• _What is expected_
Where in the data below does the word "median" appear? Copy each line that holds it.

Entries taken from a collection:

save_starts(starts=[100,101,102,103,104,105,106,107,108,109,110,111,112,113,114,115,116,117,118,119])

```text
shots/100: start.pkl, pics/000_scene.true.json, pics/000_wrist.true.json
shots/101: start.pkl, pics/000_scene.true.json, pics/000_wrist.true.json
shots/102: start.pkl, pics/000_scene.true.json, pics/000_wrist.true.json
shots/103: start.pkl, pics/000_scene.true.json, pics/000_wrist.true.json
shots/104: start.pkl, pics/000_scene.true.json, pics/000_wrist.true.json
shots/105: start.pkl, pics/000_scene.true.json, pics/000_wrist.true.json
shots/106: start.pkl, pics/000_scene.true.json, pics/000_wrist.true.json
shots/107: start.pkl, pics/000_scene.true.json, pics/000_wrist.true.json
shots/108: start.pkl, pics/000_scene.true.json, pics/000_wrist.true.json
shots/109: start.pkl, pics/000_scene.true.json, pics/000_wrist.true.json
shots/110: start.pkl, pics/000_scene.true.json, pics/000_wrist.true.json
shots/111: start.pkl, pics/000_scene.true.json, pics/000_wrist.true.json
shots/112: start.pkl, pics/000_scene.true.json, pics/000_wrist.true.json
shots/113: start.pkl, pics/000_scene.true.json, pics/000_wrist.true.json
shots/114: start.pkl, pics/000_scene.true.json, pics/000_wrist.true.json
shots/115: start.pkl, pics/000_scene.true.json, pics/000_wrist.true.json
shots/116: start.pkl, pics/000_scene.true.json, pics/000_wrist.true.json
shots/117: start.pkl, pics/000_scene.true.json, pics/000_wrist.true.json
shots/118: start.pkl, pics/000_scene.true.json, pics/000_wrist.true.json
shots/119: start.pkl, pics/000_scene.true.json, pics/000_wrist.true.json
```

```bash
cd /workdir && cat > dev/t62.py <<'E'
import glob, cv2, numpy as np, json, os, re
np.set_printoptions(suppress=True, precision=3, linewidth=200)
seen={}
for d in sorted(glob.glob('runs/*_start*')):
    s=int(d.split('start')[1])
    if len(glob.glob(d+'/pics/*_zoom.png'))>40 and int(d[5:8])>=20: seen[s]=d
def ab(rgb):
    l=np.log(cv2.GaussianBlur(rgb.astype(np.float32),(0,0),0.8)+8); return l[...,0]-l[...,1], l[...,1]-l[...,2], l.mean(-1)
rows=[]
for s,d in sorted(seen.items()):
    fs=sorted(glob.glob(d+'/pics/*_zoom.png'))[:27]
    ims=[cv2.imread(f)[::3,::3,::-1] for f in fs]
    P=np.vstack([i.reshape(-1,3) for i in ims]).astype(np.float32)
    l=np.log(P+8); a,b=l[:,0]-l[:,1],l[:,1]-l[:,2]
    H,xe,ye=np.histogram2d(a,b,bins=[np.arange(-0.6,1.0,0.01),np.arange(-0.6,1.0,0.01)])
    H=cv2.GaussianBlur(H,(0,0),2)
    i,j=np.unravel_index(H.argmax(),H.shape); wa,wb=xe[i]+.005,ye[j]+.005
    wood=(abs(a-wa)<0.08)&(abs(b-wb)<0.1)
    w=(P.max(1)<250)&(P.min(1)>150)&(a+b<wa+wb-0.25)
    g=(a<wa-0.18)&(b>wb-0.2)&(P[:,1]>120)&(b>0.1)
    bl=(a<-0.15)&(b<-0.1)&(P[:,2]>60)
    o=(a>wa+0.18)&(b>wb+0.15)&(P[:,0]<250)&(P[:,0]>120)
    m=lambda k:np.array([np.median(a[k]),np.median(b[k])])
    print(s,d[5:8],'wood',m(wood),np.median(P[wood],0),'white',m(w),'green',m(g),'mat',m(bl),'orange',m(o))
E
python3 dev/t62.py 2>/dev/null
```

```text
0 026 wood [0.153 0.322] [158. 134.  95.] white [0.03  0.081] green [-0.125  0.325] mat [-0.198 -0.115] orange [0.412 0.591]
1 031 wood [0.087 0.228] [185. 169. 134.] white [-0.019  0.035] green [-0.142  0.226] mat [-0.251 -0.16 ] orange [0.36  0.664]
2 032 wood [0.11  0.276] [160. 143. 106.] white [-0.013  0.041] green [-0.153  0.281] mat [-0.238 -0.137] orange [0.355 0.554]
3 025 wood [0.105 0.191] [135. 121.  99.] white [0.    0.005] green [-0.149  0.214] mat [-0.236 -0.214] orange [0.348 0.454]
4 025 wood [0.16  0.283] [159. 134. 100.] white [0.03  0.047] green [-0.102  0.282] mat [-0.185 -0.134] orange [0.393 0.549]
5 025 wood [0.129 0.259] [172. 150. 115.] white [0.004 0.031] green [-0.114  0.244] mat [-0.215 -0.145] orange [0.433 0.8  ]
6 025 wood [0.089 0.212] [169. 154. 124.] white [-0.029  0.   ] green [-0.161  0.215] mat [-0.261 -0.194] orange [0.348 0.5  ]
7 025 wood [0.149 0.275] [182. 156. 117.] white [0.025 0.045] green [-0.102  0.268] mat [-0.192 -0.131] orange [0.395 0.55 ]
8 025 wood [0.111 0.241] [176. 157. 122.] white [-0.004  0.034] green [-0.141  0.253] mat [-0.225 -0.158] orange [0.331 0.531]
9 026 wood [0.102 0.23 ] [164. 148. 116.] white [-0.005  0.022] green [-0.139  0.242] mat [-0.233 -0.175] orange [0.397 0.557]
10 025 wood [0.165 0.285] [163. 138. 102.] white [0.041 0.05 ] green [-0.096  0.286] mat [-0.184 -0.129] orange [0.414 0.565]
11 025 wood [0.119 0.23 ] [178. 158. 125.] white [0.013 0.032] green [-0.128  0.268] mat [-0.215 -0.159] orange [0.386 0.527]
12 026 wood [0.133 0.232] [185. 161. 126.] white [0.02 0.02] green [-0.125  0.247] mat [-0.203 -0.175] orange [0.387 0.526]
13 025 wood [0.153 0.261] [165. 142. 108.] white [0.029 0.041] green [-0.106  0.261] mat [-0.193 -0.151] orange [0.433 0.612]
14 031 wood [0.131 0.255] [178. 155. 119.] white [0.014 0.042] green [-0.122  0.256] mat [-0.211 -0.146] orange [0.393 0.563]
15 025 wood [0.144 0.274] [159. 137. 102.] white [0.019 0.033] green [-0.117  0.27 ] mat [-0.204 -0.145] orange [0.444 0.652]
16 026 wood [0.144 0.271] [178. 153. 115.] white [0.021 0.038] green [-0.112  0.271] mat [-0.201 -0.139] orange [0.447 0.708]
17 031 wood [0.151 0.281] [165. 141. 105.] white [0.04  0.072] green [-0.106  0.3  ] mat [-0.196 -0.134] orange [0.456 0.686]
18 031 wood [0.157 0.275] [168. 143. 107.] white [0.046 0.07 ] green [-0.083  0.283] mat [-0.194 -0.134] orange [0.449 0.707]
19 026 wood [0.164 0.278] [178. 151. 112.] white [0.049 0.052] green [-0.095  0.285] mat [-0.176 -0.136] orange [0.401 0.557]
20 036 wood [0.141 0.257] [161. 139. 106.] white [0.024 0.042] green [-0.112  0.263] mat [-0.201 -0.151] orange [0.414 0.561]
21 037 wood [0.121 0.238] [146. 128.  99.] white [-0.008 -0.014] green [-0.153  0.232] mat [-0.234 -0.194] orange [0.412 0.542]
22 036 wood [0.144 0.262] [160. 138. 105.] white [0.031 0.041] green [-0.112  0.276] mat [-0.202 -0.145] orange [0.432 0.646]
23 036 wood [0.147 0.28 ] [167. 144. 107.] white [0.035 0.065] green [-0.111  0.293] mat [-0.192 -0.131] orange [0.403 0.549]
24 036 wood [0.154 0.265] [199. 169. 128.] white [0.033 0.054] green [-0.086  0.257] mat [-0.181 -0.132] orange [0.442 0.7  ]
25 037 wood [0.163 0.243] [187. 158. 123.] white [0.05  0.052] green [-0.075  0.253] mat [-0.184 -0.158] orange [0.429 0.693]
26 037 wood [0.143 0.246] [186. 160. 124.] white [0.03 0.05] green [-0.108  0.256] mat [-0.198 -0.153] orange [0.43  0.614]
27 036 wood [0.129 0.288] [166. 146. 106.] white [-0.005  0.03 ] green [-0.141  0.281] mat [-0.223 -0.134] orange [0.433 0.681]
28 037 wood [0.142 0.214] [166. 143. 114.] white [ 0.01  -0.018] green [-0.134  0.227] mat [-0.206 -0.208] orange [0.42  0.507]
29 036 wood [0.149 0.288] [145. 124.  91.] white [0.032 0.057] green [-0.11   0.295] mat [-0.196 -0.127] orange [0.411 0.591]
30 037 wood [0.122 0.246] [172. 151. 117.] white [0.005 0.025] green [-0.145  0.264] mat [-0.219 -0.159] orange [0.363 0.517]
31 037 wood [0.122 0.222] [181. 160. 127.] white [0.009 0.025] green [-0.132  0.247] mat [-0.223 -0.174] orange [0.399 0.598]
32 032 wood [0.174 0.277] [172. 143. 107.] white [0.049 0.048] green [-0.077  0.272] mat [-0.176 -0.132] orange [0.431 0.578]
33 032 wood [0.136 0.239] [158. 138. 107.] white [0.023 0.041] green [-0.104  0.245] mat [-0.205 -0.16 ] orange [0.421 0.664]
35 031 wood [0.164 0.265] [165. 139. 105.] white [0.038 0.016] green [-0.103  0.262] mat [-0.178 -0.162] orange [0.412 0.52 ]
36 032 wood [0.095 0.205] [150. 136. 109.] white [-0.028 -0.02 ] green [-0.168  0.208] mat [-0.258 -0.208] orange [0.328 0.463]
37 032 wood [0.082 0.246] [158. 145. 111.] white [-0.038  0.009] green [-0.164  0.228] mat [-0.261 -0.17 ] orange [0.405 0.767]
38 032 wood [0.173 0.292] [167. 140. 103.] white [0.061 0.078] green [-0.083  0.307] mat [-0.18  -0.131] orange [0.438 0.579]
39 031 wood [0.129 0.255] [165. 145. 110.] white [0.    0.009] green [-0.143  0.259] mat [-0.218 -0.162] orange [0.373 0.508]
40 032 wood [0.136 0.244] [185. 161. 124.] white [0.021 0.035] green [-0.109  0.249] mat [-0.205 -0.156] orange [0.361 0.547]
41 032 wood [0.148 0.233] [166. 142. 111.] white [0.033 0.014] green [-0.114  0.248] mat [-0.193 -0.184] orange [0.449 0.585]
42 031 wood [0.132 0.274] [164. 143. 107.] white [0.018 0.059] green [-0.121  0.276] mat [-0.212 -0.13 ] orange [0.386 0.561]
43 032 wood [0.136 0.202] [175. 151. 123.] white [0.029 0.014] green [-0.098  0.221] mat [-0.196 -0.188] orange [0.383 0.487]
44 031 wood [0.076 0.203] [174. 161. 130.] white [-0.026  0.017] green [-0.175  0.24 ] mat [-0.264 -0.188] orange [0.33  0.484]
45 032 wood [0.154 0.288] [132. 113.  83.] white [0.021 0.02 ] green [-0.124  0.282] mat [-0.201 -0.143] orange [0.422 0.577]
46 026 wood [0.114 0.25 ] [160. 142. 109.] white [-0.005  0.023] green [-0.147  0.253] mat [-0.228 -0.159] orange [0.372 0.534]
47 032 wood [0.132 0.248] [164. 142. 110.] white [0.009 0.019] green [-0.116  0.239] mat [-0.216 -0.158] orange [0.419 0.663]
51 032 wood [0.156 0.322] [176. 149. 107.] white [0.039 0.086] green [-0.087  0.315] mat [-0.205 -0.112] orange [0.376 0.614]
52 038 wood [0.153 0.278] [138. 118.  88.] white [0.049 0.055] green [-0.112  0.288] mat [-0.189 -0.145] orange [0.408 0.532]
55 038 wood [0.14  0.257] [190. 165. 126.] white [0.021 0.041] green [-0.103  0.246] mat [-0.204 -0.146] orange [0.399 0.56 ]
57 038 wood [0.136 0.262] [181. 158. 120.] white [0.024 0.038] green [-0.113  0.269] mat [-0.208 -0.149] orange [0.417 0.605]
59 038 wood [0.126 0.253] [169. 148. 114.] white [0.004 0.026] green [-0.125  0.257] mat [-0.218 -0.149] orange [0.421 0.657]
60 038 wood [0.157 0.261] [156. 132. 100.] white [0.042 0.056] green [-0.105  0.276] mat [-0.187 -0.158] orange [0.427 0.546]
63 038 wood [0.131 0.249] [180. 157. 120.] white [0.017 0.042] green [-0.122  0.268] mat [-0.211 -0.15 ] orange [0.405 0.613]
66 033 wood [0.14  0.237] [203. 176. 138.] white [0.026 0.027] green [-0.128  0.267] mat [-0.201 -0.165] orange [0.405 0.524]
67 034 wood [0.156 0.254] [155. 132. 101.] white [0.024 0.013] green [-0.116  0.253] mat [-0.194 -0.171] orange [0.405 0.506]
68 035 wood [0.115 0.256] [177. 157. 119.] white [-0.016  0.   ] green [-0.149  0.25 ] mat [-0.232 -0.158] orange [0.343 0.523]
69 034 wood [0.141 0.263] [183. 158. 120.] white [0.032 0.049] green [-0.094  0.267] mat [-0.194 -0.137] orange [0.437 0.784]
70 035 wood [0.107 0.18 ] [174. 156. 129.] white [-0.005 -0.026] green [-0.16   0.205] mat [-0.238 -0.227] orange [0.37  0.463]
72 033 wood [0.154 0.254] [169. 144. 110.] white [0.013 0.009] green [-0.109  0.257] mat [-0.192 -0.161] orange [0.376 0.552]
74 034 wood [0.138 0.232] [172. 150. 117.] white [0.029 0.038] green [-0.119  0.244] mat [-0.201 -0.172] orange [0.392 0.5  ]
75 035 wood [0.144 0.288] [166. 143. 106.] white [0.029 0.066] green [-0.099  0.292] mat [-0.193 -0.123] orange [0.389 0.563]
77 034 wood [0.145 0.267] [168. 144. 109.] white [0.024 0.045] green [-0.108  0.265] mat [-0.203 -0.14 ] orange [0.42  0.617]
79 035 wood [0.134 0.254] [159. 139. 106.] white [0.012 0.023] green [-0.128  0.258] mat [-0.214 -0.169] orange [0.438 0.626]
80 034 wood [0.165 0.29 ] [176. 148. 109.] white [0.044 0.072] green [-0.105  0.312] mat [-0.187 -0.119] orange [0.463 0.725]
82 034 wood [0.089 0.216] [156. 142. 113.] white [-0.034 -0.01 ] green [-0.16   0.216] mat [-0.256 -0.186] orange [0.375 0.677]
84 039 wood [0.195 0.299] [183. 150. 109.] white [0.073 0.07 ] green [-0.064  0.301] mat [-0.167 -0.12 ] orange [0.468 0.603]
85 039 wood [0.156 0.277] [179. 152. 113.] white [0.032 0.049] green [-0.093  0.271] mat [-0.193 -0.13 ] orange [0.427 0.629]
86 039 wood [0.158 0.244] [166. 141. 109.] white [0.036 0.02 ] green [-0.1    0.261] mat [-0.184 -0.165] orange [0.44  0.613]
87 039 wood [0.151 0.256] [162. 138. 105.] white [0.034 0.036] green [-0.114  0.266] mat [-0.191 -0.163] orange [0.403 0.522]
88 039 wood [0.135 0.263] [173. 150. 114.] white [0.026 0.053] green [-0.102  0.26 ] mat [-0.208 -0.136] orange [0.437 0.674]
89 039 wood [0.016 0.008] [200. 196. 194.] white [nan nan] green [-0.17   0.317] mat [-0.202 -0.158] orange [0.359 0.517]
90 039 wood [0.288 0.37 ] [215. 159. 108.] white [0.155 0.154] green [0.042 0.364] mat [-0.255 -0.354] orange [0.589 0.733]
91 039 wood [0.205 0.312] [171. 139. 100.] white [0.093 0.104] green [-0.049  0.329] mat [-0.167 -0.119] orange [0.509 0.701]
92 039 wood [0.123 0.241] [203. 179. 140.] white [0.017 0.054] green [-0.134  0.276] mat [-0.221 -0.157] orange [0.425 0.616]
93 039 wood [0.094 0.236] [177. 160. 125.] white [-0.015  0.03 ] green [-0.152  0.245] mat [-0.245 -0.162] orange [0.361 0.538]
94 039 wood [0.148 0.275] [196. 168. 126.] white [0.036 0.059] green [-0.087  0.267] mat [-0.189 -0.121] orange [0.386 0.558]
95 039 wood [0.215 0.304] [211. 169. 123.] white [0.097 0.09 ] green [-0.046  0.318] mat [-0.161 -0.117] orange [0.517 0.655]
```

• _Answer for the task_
    m=lambda k:np.array([np.median(a[k]),np.median(b[k])])
    print(s,d[5:8],'wood',m(wood),np.median(P[wood],0),'white',m(w),'green',m(g),'mat',m(bl),'orange',m(o))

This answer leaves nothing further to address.